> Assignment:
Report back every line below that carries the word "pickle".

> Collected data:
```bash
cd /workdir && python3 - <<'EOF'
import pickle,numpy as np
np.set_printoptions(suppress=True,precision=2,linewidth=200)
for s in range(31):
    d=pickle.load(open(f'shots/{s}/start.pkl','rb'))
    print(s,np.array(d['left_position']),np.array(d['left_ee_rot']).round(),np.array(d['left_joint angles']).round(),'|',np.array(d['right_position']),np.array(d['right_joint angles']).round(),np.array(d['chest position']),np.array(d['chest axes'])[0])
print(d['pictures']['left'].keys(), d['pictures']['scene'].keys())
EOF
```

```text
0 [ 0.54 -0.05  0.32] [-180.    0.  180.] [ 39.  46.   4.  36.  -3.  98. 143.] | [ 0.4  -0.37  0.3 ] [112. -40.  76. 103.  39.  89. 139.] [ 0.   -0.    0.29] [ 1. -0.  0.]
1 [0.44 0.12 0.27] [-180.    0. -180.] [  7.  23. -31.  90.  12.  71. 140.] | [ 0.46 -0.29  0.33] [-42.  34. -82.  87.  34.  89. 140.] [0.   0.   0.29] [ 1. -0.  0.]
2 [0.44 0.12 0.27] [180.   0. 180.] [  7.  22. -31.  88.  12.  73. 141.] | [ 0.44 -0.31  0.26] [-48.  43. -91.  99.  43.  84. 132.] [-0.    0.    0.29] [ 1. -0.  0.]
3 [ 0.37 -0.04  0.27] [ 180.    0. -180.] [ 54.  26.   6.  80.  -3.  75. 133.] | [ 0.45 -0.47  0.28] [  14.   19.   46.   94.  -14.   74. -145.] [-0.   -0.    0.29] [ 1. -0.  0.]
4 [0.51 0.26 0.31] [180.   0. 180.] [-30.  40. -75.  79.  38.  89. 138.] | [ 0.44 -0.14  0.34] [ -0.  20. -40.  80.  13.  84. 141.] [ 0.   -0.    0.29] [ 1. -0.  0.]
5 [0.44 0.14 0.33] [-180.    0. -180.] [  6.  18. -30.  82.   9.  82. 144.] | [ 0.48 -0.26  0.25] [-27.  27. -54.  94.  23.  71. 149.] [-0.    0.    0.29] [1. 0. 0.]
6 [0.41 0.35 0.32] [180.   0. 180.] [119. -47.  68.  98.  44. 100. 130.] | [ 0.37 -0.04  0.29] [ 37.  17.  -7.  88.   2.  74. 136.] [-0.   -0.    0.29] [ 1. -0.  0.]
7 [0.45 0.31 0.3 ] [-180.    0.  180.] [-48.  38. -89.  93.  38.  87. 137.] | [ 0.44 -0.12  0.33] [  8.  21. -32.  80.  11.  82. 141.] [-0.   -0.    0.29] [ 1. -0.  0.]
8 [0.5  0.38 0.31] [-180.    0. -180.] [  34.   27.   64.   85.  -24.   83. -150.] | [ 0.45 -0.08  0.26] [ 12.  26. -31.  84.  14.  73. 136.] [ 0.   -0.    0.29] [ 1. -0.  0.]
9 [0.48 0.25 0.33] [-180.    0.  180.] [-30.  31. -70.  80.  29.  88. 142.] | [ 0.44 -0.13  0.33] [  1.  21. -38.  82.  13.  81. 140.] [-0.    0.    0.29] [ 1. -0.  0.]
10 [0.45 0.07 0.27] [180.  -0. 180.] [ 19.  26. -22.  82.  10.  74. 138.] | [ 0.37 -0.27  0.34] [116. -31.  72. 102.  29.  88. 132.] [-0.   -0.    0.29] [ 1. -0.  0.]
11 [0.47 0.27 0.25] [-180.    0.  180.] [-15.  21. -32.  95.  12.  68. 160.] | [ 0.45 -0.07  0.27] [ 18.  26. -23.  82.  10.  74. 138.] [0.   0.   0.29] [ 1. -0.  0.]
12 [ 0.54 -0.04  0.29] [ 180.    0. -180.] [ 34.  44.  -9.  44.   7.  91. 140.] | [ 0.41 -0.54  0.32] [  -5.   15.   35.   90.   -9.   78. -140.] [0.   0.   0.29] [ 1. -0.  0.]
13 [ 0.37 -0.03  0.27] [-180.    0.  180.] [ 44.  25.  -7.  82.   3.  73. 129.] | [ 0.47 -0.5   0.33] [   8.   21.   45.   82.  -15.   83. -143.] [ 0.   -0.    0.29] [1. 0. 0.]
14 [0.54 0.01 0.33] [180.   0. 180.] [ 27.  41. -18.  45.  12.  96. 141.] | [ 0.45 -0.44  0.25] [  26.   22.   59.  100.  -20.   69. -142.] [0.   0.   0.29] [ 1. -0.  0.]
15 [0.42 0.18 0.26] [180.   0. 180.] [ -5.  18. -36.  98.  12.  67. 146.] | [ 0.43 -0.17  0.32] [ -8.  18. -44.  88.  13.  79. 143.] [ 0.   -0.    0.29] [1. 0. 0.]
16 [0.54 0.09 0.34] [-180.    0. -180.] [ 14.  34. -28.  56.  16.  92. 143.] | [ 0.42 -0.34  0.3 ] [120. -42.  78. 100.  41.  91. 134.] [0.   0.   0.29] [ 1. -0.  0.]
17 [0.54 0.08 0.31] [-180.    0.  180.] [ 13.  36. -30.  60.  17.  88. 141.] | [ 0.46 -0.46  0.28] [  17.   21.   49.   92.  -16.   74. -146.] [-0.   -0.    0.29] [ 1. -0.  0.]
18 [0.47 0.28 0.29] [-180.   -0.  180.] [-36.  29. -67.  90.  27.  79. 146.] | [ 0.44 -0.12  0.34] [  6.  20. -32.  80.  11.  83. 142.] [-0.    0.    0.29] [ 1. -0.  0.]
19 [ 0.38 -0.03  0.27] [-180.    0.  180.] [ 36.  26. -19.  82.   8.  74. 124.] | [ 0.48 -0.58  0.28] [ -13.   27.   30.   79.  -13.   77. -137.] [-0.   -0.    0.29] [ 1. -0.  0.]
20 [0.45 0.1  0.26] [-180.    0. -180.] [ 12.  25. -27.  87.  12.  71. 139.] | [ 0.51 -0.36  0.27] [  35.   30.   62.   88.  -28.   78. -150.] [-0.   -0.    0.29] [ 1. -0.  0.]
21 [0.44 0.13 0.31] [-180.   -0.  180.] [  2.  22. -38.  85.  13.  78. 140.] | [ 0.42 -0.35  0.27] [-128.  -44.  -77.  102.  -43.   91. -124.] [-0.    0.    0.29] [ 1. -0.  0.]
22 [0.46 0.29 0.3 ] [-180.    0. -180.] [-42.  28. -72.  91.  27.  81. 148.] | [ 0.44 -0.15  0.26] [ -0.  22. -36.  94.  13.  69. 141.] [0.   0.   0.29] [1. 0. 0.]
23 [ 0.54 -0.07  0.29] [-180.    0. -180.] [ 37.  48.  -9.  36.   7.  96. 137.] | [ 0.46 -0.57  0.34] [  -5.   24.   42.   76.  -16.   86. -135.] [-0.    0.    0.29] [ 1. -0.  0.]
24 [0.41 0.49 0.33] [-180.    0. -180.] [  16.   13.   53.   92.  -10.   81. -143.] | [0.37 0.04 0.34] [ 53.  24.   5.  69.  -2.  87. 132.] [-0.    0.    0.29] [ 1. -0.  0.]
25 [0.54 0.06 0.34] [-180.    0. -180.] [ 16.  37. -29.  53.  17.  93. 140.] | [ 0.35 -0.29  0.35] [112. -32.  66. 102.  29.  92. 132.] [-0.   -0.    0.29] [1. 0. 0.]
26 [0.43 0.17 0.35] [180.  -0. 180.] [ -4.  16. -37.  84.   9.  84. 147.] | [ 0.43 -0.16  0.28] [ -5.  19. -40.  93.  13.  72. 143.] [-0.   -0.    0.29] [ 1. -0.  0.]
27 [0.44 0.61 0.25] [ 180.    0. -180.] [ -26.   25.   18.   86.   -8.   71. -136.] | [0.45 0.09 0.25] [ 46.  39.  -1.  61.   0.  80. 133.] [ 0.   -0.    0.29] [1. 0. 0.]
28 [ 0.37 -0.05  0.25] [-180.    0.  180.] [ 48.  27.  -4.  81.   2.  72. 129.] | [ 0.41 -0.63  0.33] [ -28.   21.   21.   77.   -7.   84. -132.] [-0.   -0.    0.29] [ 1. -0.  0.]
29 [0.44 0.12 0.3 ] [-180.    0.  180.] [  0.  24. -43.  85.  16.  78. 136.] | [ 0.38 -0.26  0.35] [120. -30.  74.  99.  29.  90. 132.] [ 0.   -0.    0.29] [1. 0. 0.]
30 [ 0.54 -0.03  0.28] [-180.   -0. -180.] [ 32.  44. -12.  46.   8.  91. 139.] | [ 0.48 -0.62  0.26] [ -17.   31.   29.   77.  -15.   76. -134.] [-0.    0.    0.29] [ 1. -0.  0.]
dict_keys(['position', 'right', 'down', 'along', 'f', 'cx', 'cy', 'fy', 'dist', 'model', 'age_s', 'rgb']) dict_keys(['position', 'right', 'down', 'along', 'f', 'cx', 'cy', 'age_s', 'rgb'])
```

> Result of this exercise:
import pickle,numpy as np
    d=pickle.load(open(f'shots/{s}/start.pkl','rb'))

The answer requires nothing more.